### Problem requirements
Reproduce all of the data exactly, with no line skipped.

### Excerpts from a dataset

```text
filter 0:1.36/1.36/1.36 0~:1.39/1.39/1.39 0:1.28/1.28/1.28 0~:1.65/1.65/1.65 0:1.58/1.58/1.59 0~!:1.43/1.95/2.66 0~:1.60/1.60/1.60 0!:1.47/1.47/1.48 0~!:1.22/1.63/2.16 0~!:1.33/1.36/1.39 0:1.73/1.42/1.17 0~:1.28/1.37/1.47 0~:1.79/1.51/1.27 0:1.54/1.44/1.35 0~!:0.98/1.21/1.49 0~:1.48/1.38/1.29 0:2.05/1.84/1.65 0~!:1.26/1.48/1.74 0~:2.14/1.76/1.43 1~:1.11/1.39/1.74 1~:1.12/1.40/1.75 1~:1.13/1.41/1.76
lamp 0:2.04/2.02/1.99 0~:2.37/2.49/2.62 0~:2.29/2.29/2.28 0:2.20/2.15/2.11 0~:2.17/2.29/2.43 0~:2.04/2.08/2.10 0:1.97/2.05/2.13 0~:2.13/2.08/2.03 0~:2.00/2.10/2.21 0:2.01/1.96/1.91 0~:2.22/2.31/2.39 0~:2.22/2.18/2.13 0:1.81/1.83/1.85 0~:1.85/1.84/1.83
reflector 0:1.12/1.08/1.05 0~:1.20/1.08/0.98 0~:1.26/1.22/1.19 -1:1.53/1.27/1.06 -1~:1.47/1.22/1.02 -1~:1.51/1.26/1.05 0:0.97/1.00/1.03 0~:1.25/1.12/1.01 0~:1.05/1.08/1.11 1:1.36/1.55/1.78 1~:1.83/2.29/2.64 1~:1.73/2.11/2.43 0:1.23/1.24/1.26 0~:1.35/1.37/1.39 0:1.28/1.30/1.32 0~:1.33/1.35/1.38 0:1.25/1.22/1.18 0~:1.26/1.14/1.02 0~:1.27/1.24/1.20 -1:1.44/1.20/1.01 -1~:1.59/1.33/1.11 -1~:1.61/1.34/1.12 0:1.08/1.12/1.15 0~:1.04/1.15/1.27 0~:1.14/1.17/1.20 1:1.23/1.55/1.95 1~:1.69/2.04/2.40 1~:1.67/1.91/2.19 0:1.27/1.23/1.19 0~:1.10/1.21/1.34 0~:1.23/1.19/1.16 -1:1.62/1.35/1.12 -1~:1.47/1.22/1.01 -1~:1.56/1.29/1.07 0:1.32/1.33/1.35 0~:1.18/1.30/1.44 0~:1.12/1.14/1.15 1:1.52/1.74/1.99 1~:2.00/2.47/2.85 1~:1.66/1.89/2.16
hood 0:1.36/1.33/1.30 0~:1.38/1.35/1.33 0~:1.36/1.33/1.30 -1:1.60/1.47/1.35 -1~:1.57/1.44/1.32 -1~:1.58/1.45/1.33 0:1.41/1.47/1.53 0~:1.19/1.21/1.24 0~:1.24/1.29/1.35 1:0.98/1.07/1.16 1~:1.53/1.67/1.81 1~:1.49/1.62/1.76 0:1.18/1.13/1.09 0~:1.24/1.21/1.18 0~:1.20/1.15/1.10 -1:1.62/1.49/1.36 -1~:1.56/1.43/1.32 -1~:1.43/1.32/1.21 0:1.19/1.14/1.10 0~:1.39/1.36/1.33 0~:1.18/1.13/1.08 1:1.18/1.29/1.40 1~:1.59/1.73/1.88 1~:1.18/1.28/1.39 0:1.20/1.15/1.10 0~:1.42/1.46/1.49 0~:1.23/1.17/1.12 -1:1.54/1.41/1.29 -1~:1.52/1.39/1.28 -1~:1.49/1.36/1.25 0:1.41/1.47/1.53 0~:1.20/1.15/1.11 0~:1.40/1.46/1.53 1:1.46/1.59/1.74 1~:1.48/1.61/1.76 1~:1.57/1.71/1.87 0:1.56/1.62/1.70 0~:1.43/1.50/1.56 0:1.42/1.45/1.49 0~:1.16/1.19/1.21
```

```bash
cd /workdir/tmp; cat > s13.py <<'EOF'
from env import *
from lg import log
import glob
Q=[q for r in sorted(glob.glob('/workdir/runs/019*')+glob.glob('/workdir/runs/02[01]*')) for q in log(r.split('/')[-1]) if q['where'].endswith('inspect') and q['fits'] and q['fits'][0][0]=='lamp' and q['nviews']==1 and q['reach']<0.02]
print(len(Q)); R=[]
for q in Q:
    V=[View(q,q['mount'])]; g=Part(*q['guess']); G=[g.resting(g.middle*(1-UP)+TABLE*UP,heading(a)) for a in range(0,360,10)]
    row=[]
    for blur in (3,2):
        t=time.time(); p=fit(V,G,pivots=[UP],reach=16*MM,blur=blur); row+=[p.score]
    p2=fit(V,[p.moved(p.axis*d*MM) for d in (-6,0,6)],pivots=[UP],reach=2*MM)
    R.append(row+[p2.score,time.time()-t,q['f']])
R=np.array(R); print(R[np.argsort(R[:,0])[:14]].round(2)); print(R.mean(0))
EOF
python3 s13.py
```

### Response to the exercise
```text
filter 0:1.36/1.36/1.36 0~:1.39/1.39/1.39 0:1.28/1.28/1.28 0~:1.65/1.65/1.65 0:1.58/1.58/1.59 0~!:1.43/1.95/2.66 0~:1.60/1.60/1.60 0!:1.47/1.47/1.48 0~!:1.22/1.63/2.16 0~!:1.33/1.36/1.39 0:1.73/1.42/1.17 0~:1.28/1.37/1.47 0~:1.79/1.51/1.27 0:1.54/1.44/1.35 0~!:0.98/1.21/1.49 0~:1.48/1.38/1.29 0:2.05/1.84/1.65 0~!:1.26/1.48/1.74 0~:2.14/1.76/1.43 1~:1.11/1.39/1.74 1~:1.12/1.40/1.75 1~:1.13/1.41/1.76
lamp 0:2.04/2.02/1.99 0~:2.37/2.49/2.62 0~:2.29/2.29/2.28 0:2.20/2.15/2.11 0~:2.17/2.29/2.43 0~:2.04/2.08/2.10 0:1.97/2.05/2.13 0~:2.13/2.08/2.03 0~:2.00/2.10/2.21 0:2.01/1.96/1.91 0~:2.22/2.31/2.39 0~:2.22/2.18/2.13 0:1.81/1.83/1.85 0~:1.85/1.84/1.83
reflector 0:1.12/1.08/1.05 0~:1.20/1.08/0.98 0~:1.26/1.22/1.19 -1:1.53/1.27/1.06 -1~:1.47/1.22/1.02 -1~:1.51/1.26/1.05 0:0.97/1.00/1.03 0~:1.25/1.12/1.01 0~:1.05/1.08/1.11 1:1.36/1.55/1.78 1~:1.83/2.29/2.64 1~:1.73/2.11/2.43 0:1.23/1.24/1.26 0~:1.35/1.37/1.39 0:1.28/1.30/1.32 0~:1.33/1.35/1.38 0:1.25/1.22/1.18 0~:1.26/1.14/1.02 0~:1.27/1.24/1.20 -1:1.44/1.20/1.01 -1~:1.59/1.33/1.11 -1~:1.61/1.34/1.12 0:1.08/1.12/1.15 0~:1.04/1.15/1.27 0~:1.14/1.17/1.20 1:1.23/1.55/1.95 1~:1.69/2.04/2.40 1~:1.67/1.91/2.19 0:1.27/1.23/1.19 0~:1.10/1.21/1.34 0~:1.23/1.19/1.16 -1:1.62/1.35/1.12 -1~:1.47/1.22/1.01 -1~:1.56/1.29/1.07 0:1.32/1.33/1.35 0~:1.18/1.30/1.44 0~:1.12/1.14/1.15 1:1.52/1.74/1.99 1~:2.00/2.47/2.85 1~:1.66/1.89/2.16
hood 0:1.36/1.33/1.30 0~:1.38/1.35/1.33 0~:1.36/1.33/1.30 -1:1.60/1.47/1.35 -1~:1.57/1.44/1.32 -1~:1.58/1.45/1.33 0:1.41/1.47/1.53 0~:1.19/1.21/1.24 0~:1.24/1.29/1.35 1:0.98/1.07/1.16 1~:1.53/1.67/1.81 1~:1.49/1.62/1.76 0:1.18/1.13/1.09 0~:1.24/1.21/1.18 0~:1.20/1.15/1.10 -1:1.62/1.49/1.36 -1~:1.56/1.43/1.32 -1~:1.43/1.32/1.21 0:1.19/1.14/1.10 0~:1.39/1.36/1.33 0~:1.18/1.13/1.08 1:1.18/1.29/1.40 1~:1.59/1.73/1.88 1~:1.18/1.28/1.39 0:1.20/1.15/1.10 0~:1.42/1.46/1.49 0~:1.23/1.17/1.12 -1:1.54/1.41/1.29 -1~:1.52/1.39/1.28 -1~:1.49/1.36/1.25 0:1.41/1.47/1.53 0~:1.20/1.15/1.11 0~:1.40/1.46/1.53 1:1.46/1.59/1.74 1~:1.48/1.61/1.76 1~:1.57/1.71/1.87 0:1.56/1.62/1.70 0~:1.43/1.50/1.56 0:1.42/1.45/1.49 0~:1.16/1.19/1.21
```

```bash
cd /workdir/tmp; cat > s13.py <<'EOF'
from env import *
from lg import log
import glob
Q=[q for r in sorted(glob.glob('/workdir/runs/019*')+glob.glob('/workdir/runs/02[01]*')) for q in log(r.split('/')[-1]) if q['where'].endswith('inspect') and q['fits'] and q['fits'][0][0]=='lamp' and q['nviews']==1 and q['reach']<0.02]
print(len(Q)); R=[]
for q in Q:
    V=[View(q,q['mount'])]; g=Part(*q['guess']); G=[g.resting(g.middle*(1-UP)+TABLE*UP,heading(a)) for a in range(0,360,10)]
    row=[]
    for blur in (3,2):
        t=time.time(); p=fit(V,G,pivots=[UP],reach=16*MM,blur=blur); row+=[p.score]
    p2=fit(V,[p.moved(p.axis*d*MM) for d in (-6,0,6)],pivots=[UP],reach=2*MM)
    R.append(row+[p2.score,time.time()-t,q['f']])
R=np.array(R); print(R[np.argsort(R[:,0])[:14]].round(2)); print(R.mean(0))
EOF
python3 s13.py
```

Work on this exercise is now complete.